February 18, 2009

The gasman cometh

Filed under: A long way from home,misc,Village life — Duchess @ 3:56 pm

I mentioned earlier that on Christmas Day the cooker broke down.  It wasn’t unusable, but it was definitely inconvenient and probably unsafe.  I finally got tired of alternating between living dangerously — and using the wretched thing while it continuously sparked and one of the ovens turned on and off at unpredictable intervals — or living slovenly and grazing on cold food by the open refigerator door.  I bought a new cooker.

After awhile the day came round for it to be installed, and I promised friends and family elaborate gourmet meals. When the Piper’s Son visited a few days later I had to explain that there had been a little hitch in the arrangements.

Oh no, said he, it isn’t one of your gasmen stories is it?  At Christmas dinner, while I lamented soggy Yorkshire pudding, I told my children how, as a young bride, I ordered a gas cooker.

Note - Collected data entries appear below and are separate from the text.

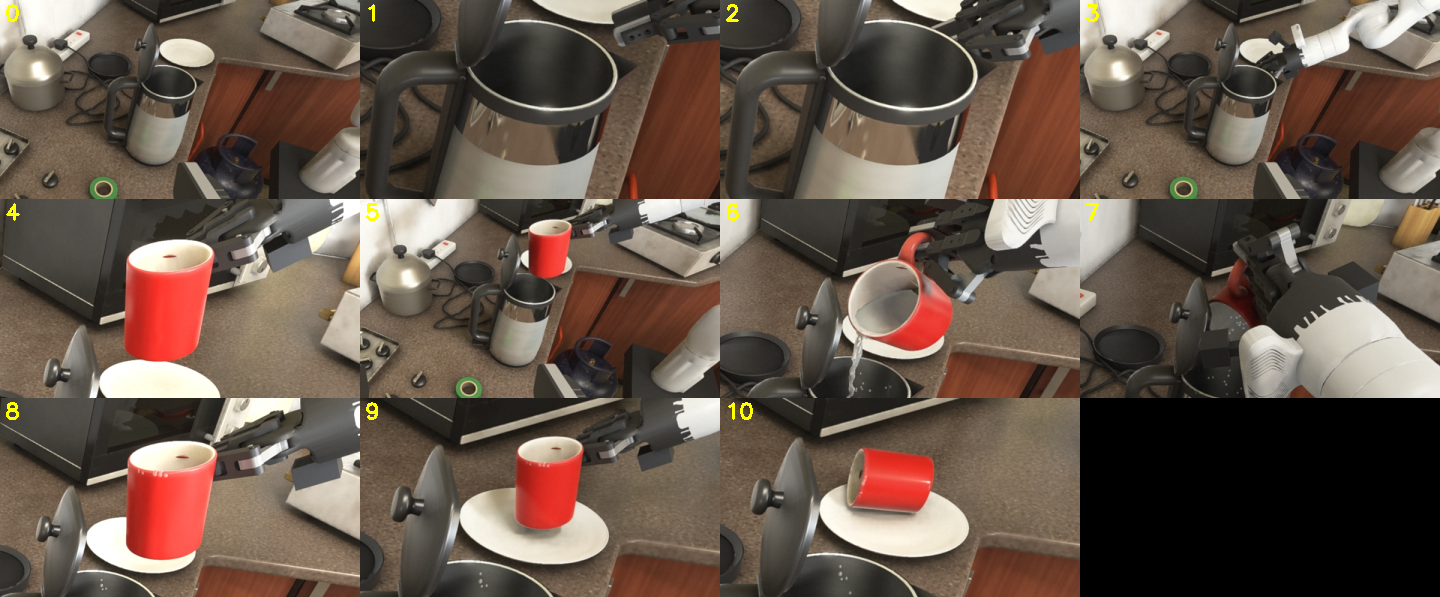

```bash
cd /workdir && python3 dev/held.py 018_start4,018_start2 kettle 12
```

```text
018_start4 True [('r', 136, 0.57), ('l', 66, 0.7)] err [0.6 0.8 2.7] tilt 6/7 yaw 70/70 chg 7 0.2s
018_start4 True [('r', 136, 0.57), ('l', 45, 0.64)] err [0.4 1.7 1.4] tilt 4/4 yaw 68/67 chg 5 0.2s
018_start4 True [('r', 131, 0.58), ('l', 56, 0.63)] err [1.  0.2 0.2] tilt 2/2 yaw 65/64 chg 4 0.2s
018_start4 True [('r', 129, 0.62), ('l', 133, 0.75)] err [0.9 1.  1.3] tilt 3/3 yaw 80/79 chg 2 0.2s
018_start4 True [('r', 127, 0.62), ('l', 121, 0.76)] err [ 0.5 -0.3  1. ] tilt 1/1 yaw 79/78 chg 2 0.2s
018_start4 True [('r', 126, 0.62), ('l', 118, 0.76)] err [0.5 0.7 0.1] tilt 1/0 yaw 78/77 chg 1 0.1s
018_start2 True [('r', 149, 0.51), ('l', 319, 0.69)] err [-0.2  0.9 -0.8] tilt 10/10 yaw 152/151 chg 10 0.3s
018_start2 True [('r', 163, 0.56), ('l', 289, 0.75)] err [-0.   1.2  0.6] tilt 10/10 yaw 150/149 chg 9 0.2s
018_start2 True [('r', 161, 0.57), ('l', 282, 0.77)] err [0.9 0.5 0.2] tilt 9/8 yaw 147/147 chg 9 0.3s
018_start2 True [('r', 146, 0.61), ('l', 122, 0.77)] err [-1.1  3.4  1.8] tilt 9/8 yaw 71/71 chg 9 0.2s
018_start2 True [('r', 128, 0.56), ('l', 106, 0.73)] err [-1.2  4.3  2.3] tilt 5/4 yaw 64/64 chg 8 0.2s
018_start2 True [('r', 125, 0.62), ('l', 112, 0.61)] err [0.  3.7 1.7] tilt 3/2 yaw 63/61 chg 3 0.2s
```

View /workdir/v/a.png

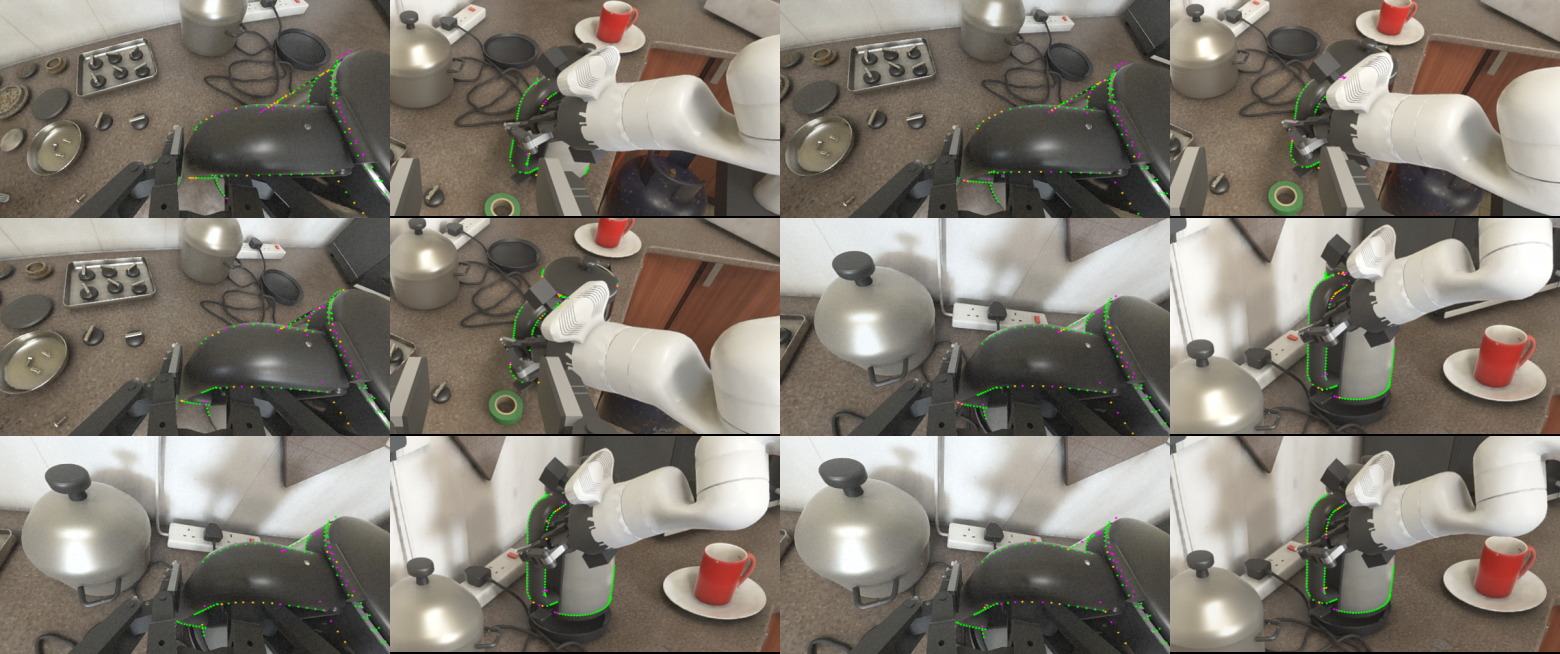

In those days the state was the supplier of cookers and you had to go to the Gas Board, rather than a shop, to buy one.  They had sample cookers on display and you chose one, and then a nice lady sat you down and filled in many, many forms and then told you how long the waiting list was for your particular cooker.

My waiting list was only two weeks and when I got to the top of the list I was given a delivery date for another couple of weeks later.  On the appointed day I waited in the house all morning and all afternoon, but no cooker came.  The next morning I telephoned to say that I had been expecting a delivery but nothing had arrived. 

The person on the end of the phone explained patiently that unfortunately the cooker had been out of stock, so of course there was no possibility of delivering; surely I could see that. She was, however, happy to report that it was now back in stock.

I said, in that case, I would like to have it delivered as soon as possible.

Unfortunately, she replied, there’s a two week waiting list for that cooker.

I said I knew that, and I had already waited on the waiting list, so please could I have my cooker?

Ah, said she, but when you waited on the waiting list, the cooker was out of stock!

So I duly served my in stock waiting time and the cooker was eventually delivered.  When, a few years later, I was moving house, I required the services of the Gas Board again. In those days in England you didn’t leave appliances behind when you moved. 

The Outdoor Gasman was booked to disconnect the gas, the Indoor Gasman to disconnect the cooker, and the moving men to take it away.

The Outdoor man duly arrived, turned off the gas, and went away.  The moving men came and removed everything from the house — except the cooker — while we waited for the Indoor Gasman.  Eventually the moving men had enough.  They said they were going home — or they could disconnect the cooker themselves. 

After the moving men had driven away with all my worldly goods, including cooker, illegally disconnected, and I was doing final rounds, the Indoor Gasman at last arrived.

I panicked.  Thinking that the important thing was to reassure him that everything had been done by a competent person, I said, Oh, don’t worry, the Outdoor Gasman thought he might just as well disconnect the cooker too, while he was here, so he did it.

There was a stunned silence.  It was clear he would have preferred me to say that anyone, including my toddler, had done it instead.  First he just shook his head in disbelief and then he began to say, over and over, He should not have done that!  That was an Indoor Gasman job!  He should not have done that!  I’m going to have to report this to head office!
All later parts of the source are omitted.